MicroRNA

MicroRNAs (miRNAs) are small, non-coding RNA molecules that play a vital role in regulating gene expression. They are found in all eukaryotes, including animals, plants, and fungi, and are involved in a wide range of biological processes, including development, differentiation, and cell growth.

MiRNAs are short, single-stranded RNA molecules that are about 22 nucleotides in length. They are transcribed from DNA but are not translated into protein. Instead, they function by binding to specific target mRNA molecules and inhibiting their translation into protein or promoting their degradation.

MiRNAs play a critical role in gene regulation and are involved in many different cellular processes. They are involved in the regulation of a wide range of genes, including those involved in development, differentiation, cell growth, and apoptosis.

MicroRNA
MicroRNA

The discovery of miRNAs has revolutionized our understanding of gene regulation and has led to numerous scientific advances and practical applications. MiRNAs have been linked to a wide range of diseases, including cancer, cardiovascular disease, and neurodegenerative diseases, and are being studied as potential therapeutic targets.

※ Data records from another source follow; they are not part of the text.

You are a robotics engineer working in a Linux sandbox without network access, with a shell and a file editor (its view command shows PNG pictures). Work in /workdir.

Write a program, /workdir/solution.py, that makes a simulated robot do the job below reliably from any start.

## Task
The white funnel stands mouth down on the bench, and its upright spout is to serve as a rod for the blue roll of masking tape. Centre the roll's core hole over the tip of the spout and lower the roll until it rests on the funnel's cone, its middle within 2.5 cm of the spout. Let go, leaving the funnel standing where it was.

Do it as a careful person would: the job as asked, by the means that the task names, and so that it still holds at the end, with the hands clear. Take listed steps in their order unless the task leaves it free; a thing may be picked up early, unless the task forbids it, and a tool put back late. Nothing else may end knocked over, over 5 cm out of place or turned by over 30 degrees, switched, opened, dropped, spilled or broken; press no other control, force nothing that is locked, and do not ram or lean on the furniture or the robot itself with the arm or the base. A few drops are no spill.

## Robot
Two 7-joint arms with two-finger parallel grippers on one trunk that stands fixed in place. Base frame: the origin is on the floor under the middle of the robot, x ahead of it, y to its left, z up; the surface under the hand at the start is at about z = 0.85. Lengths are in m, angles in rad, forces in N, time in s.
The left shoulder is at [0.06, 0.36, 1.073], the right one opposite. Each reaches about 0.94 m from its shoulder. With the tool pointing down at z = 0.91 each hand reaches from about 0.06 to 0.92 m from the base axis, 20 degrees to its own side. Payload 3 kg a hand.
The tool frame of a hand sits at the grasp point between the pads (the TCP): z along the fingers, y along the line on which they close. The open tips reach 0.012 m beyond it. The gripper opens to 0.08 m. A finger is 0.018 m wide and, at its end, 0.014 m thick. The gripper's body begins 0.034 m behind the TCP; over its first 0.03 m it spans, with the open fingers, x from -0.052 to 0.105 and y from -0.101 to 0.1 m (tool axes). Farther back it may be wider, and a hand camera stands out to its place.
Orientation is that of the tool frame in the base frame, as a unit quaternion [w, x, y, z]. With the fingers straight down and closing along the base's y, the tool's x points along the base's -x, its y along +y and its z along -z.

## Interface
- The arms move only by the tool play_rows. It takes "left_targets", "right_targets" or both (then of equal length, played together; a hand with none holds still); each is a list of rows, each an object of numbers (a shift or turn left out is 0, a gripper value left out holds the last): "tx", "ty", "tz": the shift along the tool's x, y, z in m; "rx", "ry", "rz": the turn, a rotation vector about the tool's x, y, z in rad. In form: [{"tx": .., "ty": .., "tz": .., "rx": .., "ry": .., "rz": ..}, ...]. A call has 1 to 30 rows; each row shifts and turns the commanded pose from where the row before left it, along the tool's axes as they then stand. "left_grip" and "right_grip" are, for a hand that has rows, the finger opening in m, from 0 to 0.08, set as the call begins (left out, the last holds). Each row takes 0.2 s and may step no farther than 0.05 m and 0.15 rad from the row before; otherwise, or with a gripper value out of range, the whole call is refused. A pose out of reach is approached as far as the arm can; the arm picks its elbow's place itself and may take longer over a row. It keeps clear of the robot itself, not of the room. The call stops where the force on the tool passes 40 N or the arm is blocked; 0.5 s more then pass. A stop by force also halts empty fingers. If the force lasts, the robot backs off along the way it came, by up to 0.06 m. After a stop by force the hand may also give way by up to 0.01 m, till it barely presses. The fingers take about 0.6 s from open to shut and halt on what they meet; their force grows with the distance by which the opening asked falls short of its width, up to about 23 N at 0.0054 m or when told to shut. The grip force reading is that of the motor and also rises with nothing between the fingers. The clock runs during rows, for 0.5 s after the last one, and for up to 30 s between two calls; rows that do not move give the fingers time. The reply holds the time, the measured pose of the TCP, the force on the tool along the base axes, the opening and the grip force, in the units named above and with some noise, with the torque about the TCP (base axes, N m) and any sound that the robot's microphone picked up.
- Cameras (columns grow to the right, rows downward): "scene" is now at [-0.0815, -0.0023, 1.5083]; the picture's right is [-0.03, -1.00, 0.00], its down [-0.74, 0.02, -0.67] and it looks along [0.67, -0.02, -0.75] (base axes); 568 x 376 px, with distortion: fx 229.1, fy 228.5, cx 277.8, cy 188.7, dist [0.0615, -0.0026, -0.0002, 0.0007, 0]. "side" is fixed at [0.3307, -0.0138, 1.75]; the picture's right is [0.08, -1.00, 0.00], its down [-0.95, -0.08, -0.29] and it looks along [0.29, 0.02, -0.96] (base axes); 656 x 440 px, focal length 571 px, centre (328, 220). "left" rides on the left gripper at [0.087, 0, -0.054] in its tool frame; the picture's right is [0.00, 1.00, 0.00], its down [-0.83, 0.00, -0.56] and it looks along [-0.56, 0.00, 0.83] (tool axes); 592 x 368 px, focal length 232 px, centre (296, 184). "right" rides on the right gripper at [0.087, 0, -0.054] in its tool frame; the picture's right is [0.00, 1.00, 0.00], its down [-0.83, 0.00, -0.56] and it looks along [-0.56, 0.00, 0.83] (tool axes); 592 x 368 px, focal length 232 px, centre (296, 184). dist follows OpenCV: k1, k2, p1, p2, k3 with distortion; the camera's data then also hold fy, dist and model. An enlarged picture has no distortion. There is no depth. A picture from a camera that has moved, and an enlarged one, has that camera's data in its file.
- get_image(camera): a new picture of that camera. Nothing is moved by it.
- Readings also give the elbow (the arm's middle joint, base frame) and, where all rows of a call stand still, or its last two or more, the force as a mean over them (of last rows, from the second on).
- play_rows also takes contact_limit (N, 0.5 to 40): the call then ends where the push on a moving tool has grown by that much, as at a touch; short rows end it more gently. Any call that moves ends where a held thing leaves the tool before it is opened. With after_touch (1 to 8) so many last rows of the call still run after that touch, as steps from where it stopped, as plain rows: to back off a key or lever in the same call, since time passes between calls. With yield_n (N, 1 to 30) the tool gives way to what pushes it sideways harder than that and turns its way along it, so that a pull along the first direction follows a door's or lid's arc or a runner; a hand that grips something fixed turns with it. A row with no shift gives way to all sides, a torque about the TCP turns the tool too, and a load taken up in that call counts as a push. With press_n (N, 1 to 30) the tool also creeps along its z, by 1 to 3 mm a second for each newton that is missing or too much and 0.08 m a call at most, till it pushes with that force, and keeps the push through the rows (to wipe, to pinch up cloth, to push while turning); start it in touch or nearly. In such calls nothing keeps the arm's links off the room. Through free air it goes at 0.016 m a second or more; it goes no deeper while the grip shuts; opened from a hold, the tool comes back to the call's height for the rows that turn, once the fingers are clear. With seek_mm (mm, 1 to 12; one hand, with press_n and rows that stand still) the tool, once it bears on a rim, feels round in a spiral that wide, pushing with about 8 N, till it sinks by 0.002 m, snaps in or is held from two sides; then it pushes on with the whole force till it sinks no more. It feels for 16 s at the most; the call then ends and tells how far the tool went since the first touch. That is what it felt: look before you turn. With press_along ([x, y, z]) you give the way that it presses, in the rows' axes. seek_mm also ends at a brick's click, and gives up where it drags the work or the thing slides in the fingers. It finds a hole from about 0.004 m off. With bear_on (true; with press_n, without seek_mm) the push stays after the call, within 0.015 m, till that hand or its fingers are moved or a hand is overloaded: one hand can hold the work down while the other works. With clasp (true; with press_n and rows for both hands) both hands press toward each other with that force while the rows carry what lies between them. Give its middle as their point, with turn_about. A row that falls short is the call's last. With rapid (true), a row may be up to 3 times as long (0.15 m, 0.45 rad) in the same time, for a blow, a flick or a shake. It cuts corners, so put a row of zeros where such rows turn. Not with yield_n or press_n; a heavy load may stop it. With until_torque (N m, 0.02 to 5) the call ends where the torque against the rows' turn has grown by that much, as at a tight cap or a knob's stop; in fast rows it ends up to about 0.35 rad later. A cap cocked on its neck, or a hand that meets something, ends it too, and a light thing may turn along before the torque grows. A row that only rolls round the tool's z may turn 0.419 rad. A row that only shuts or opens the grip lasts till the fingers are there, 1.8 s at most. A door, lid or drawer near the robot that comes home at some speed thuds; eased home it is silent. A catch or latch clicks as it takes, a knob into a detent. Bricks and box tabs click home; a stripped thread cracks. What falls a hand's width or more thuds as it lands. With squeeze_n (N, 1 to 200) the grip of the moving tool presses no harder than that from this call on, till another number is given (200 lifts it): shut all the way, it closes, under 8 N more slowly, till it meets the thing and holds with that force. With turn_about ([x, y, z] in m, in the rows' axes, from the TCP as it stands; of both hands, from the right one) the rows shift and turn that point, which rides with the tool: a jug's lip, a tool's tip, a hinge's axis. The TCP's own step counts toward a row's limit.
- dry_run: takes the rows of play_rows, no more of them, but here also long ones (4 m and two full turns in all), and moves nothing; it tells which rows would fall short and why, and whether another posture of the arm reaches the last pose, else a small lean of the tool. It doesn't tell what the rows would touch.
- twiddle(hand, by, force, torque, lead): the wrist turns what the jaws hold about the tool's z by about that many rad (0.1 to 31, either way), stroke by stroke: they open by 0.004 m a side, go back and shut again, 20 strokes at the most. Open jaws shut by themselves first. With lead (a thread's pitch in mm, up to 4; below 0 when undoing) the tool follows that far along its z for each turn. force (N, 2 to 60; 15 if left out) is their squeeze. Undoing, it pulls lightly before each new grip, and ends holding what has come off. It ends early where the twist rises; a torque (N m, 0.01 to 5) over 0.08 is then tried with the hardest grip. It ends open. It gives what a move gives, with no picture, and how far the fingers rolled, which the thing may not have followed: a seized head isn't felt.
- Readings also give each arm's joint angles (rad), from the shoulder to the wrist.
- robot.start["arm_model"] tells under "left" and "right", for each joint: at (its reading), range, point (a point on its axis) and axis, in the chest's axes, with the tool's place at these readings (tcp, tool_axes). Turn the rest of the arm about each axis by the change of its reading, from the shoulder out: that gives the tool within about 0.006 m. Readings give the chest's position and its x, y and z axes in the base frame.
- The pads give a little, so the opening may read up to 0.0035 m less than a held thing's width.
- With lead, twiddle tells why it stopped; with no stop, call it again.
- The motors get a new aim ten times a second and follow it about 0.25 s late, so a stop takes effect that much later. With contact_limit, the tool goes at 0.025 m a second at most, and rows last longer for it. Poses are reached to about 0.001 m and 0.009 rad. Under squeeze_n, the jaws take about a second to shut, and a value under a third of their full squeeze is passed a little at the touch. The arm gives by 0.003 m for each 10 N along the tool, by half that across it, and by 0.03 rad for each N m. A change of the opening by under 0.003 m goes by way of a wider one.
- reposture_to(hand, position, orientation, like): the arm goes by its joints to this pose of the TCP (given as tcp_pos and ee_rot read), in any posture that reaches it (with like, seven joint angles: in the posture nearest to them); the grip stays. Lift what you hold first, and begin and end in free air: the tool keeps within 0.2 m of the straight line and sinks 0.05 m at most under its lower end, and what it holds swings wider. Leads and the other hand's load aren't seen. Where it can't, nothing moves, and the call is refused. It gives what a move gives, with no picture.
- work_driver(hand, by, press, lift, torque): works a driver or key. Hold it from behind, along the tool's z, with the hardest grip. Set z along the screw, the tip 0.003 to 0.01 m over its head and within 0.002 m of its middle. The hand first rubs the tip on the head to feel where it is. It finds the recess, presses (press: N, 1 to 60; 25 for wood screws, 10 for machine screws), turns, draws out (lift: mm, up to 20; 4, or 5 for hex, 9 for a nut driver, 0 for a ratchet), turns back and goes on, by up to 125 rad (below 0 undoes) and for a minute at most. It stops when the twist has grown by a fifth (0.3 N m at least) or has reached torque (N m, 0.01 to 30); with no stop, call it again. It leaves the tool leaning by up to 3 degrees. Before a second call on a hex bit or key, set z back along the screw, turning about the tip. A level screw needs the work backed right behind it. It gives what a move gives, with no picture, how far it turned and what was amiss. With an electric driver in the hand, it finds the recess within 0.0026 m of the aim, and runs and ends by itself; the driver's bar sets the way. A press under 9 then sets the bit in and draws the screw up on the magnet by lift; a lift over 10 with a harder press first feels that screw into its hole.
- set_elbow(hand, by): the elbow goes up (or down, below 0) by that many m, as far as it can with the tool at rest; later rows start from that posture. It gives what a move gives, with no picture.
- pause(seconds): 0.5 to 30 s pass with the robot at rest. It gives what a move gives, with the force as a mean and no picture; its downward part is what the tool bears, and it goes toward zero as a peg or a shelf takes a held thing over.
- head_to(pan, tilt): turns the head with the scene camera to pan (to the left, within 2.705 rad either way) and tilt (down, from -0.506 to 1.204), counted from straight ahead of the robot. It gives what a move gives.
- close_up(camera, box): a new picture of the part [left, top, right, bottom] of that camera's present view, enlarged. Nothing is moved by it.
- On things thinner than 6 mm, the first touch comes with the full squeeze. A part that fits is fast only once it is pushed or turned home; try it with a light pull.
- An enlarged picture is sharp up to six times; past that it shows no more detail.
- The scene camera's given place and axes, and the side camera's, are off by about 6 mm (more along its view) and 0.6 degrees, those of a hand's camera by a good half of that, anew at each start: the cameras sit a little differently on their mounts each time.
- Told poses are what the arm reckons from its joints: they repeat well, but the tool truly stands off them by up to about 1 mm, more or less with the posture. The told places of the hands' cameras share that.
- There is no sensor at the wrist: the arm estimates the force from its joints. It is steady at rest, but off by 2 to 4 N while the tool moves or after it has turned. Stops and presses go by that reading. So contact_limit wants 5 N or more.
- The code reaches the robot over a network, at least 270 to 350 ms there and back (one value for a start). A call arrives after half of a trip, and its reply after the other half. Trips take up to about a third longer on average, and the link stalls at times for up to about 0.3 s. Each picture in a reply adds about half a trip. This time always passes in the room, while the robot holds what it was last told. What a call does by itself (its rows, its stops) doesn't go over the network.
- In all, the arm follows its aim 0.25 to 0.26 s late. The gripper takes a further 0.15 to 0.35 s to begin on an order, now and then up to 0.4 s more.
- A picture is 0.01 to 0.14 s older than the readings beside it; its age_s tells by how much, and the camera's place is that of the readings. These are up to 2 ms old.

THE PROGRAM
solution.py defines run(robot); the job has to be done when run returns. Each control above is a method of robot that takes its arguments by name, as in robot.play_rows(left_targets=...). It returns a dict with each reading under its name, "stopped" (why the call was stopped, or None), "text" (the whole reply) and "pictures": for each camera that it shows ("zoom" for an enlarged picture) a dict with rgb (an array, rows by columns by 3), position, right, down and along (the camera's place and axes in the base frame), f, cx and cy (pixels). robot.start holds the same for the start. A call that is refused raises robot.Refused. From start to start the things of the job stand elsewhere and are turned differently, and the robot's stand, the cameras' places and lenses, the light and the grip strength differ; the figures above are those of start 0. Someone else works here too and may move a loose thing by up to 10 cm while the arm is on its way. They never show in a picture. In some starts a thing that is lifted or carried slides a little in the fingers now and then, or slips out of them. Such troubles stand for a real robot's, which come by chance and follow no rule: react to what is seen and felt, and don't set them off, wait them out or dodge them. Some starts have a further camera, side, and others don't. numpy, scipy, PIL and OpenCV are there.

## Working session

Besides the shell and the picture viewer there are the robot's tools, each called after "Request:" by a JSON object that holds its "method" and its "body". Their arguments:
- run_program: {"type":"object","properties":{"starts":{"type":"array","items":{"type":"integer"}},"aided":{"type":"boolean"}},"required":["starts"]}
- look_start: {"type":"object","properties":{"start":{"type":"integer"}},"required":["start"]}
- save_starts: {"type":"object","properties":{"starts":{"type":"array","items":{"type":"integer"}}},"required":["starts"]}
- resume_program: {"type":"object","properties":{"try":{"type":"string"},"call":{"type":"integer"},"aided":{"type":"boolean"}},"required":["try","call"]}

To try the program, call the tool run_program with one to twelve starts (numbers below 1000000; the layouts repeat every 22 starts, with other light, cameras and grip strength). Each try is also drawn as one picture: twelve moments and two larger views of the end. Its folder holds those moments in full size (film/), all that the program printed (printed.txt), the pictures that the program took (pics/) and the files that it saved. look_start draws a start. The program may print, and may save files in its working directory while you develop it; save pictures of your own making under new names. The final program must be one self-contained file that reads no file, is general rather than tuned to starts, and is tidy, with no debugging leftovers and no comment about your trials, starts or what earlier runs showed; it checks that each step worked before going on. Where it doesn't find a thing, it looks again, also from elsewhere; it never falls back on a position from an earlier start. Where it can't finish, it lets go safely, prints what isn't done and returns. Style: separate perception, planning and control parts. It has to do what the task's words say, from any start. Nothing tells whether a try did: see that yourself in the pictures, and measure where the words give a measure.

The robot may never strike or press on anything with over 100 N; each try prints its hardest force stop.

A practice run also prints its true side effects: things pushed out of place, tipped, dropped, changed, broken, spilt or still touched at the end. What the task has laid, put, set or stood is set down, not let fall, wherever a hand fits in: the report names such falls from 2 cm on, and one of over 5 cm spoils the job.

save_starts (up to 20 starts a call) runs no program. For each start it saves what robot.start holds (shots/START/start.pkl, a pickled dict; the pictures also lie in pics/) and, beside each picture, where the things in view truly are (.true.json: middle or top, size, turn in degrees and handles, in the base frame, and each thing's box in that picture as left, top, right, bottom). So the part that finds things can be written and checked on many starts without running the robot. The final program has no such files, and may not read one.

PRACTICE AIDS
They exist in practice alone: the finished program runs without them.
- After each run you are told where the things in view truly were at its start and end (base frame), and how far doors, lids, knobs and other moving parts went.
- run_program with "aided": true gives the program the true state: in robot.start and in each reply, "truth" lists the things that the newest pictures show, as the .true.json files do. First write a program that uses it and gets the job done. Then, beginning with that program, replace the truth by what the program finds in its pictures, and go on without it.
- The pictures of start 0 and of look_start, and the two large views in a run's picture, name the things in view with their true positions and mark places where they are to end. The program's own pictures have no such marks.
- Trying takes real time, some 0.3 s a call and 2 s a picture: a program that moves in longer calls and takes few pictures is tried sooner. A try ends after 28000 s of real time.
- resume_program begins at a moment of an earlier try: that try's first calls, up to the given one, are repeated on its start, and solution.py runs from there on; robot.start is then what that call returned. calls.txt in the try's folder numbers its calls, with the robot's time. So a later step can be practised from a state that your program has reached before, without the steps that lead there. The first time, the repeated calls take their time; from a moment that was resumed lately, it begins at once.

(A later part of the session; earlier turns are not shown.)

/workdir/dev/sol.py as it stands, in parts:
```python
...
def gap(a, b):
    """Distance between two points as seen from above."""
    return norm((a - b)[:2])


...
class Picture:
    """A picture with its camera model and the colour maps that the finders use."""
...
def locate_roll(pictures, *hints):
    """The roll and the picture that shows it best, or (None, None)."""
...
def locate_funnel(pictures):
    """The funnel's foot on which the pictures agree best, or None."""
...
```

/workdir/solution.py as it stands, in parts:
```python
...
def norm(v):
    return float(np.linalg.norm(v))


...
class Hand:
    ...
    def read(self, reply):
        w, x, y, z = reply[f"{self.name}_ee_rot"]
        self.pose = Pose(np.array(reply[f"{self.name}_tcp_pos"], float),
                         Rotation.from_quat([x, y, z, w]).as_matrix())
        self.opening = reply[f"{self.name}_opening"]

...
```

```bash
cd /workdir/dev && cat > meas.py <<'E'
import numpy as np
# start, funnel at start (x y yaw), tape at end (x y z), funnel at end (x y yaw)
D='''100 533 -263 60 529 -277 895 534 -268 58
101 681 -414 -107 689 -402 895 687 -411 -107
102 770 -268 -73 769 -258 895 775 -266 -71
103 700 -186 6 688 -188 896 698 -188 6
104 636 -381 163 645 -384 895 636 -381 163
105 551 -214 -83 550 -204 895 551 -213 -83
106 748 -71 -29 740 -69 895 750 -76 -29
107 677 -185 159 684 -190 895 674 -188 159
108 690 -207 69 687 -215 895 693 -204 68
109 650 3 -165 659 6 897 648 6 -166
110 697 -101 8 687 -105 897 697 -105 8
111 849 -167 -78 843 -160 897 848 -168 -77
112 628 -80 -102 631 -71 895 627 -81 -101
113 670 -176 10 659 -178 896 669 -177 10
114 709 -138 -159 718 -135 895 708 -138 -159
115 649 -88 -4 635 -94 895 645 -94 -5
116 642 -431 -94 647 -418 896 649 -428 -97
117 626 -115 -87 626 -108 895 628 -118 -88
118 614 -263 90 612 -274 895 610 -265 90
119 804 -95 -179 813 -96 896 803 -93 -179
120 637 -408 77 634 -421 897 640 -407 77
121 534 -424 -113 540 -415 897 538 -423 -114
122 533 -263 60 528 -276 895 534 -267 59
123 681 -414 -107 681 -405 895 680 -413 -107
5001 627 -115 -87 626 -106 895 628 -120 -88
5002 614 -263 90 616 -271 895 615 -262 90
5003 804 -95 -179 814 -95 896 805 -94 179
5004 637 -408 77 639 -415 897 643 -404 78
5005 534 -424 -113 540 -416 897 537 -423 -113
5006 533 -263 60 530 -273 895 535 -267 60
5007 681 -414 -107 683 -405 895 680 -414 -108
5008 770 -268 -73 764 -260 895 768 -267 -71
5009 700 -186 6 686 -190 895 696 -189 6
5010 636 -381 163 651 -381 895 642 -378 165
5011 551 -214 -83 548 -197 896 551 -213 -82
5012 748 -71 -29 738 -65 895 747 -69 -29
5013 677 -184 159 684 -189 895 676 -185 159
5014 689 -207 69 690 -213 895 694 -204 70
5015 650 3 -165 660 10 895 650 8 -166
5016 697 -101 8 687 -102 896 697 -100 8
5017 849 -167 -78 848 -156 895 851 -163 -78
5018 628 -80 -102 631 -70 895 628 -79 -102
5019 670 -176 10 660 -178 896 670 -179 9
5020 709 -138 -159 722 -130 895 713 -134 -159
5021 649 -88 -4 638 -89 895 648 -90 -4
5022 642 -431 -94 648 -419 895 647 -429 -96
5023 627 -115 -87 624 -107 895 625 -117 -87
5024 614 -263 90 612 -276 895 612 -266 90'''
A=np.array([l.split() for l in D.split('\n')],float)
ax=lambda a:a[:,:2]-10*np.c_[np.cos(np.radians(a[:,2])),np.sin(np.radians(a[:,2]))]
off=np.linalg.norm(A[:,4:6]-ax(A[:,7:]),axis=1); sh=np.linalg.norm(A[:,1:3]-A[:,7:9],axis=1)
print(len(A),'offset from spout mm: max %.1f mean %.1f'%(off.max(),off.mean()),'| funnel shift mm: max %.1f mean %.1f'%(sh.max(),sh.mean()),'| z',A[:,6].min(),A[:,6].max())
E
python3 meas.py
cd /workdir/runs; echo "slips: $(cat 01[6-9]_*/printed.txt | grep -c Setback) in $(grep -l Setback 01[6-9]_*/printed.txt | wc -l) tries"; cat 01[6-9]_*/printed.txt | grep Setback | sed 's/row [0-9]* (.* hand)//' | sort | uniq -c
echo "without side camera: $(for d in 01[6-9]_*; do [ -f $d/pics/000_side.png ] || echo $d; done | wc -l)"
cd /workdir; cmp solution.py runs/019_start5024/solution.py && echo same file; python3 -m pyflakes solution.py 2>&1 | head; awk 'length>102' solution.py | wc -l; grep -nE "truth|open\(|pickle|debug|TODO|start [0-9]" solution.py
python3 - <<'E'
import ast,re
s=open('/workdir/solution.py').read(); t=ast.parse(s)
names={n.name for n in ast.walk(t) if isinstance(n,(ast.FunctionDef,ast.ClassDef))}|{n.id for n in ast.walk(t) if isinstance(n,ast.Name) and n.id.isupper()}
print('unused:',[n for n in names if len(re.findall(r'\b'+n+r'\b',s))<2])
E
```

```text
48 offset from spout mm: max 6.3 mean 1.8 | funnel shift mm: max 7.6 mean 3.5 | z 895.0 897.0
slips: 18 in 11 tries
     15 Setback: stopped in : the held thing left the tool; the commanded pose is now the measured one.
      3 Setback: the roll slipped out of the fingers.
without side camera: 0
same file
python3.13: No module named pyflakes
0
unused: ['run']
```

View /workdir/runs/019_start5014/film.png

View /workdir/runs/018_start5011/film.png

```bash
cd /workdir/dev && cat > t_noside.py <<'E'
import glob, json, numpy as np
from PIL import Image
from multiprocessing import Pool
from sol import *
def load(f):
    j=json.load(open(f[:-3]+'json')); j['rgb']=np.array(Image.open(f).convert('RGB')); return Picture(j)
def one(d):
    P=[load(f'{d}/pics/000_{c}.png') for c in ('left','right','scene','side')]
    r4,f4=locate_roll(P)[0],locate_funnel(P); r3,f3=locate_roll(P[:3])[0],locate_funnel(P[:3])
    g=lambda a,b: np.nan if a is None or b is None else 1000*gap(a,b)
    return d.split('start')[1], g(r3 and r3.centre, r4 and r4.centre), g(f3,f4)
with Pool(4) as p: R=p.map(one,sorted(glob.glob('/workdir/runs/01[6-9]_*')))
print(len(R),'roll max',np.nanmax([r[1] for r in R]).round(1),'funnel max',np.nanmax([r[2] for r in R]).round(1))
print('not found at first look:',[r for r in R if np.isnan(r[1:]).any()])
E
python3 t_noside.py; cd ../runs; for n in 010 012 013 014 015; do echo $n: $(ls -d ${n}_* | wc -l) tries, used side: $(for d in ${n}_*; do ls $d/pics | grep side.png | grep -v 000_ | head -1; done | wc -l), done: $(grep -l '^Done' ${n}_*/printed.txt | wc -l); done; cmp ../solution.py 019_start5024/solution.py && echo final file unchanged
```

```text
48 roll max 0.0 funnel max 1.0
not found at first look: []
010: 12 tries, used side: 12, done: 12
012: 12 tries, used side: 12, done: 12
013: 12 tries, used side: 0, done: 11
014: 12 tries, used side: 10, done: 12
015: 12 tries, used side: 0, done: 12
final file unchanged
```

Overall, miRNAs are a very important group of small RNA molecules that play a key role in controlling genes and have major effects on human health and disease.

What are microRNAs?

MicroRNA is a class of post-transcriptional regulators. They are short ~22 nucleotide RNA sequences that bind to complementary sequences in the 3’ UTR of multiple target mRNAs, usually resulting in their silencing. MicroRNAs target ~60% of all genes, are abundantly present in all human cells, and are able to repress hundreds of targets each.

History of MicroRNA

The discovery of microRNA (miRNA) can be traced back to the early 1990s, when researchers first identified small RNA molecules that were involved in the regulation of gene expression. In 1993, Andrew Fire and Craig Mello published a seminal paper describing the discovery of small RNA molecules that were able to interfere with the expression of specific genes in the nematode worm Caenorhabditis elegans. This discovery started the field of RNA interference (RNAi), and the small RNA molecules found in this study were later called small interfering RNAs (siRNAs).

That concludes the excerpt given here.